The objective characters of the crime, the choice of the victim, the criminal efficacy, its initiation and execution vary continuously according to the significance of the fundamental position. The criminal drive which he conceives as the basis of paranoia, would simply be an unsatisfactory abstraction if it were not controlled by a series of correlative anomalies of socialized instincts. The murder of the other represents nothing but the attempted murder of ourselves, precisely because the other would represent our own ideal. It will be the analyst's job to find the excluded contents that cause the psychotic delusions that lead to homicide.

Erich fromm

Humanistic psychoanalyst, he proposes that destructiveness differs from sadism in the sense that the former proposes and seeks the elimination of the object, but is similar insofar as it is a consequence of isolation and impotence. In order to Erich fromm, sadistic behaviors are deeply rooted in a fixation on the anal sadistic stage. The analysis carried out by him considers that destructiveness is a consequence of existential anguish.

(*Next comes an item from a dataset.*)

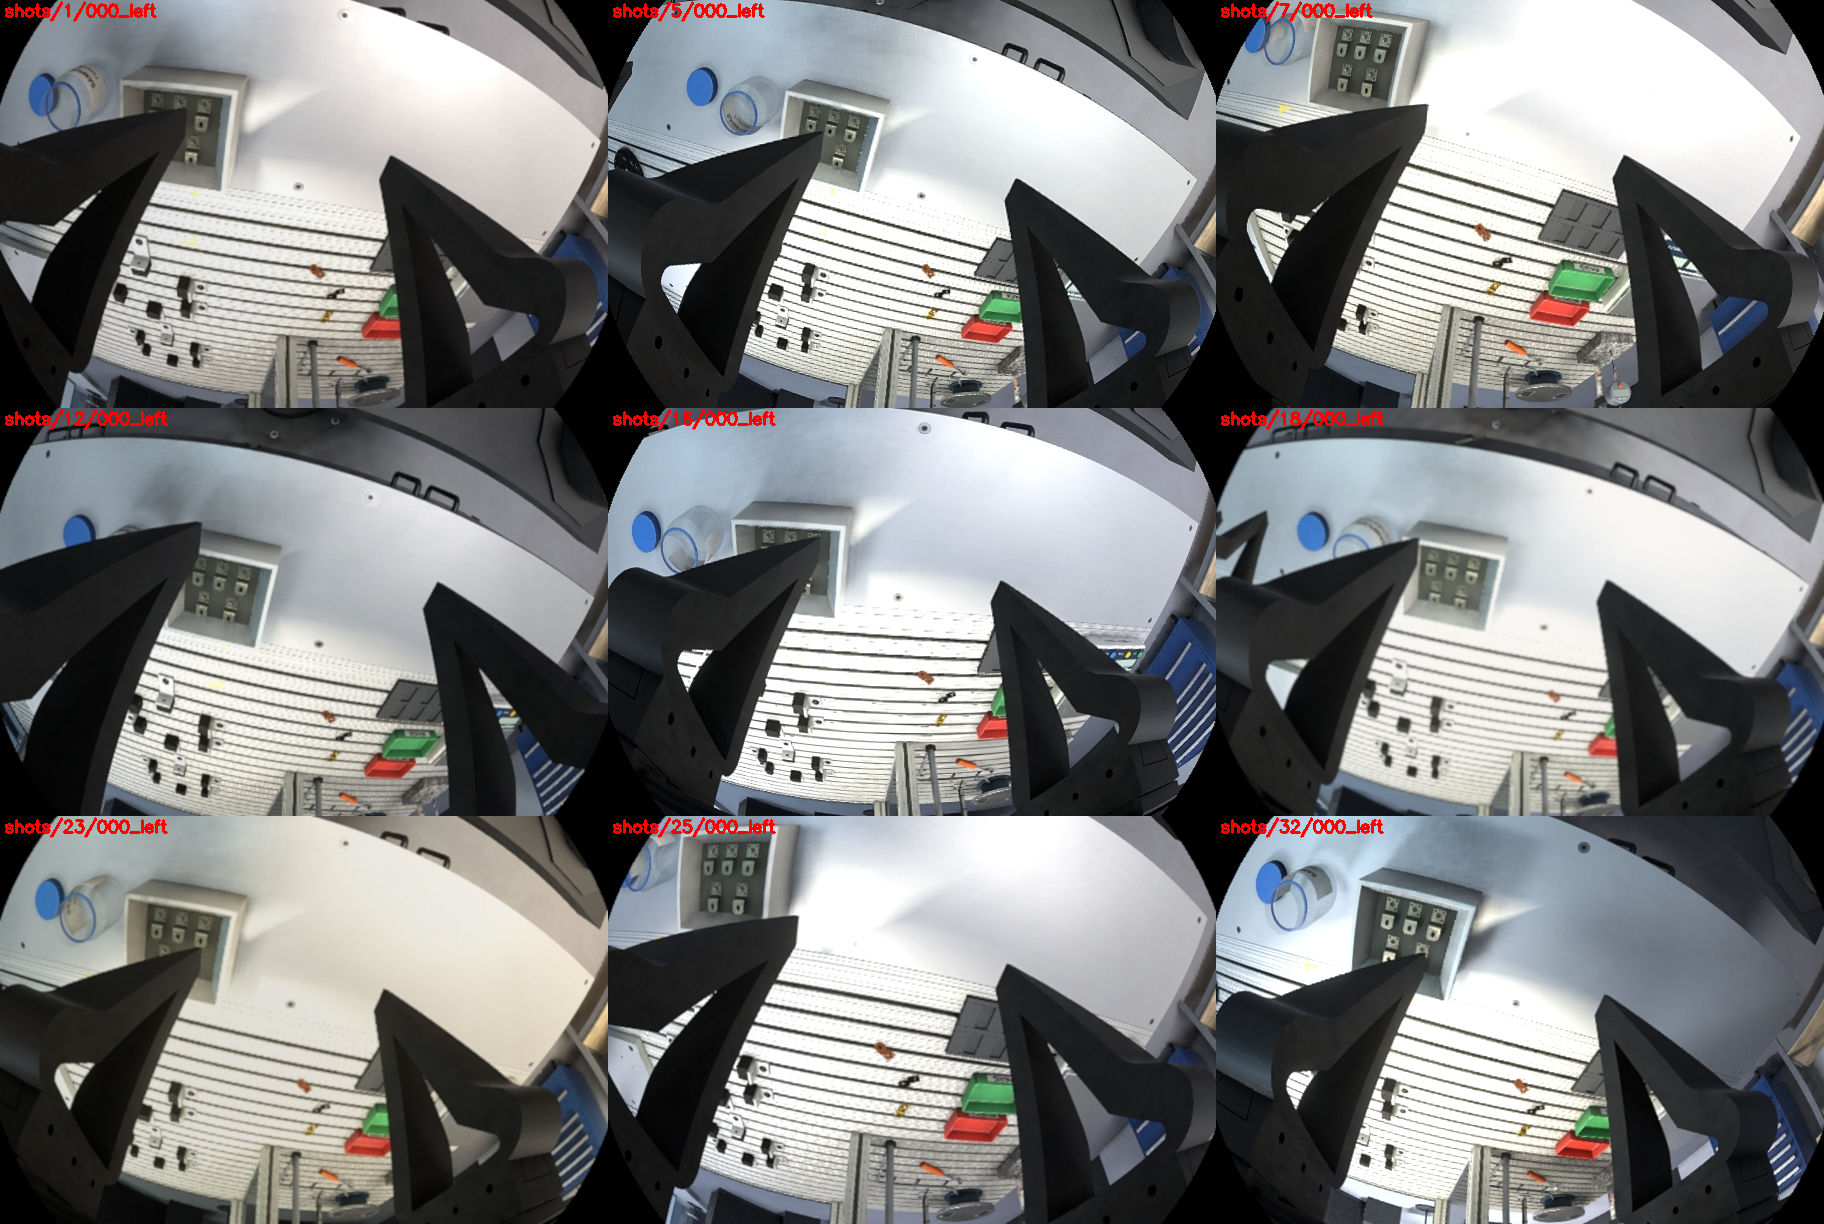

Furthermore, for Fromm, the explanation for destructiveness cannot be found in terms of animal or instinctual inheritance (as proposes, for example Lorenz) but must be understood on the basis of the factors that distinguish man from the rest of the animals.

Bibliographic references:

  • Marchiori, H. (2004).Criminal psychology. 9th edition. Editorial Porrúa.
  • Fromm, E. (1975). Anatomy of human destructiveness. 11th edition. Editorial XXI century.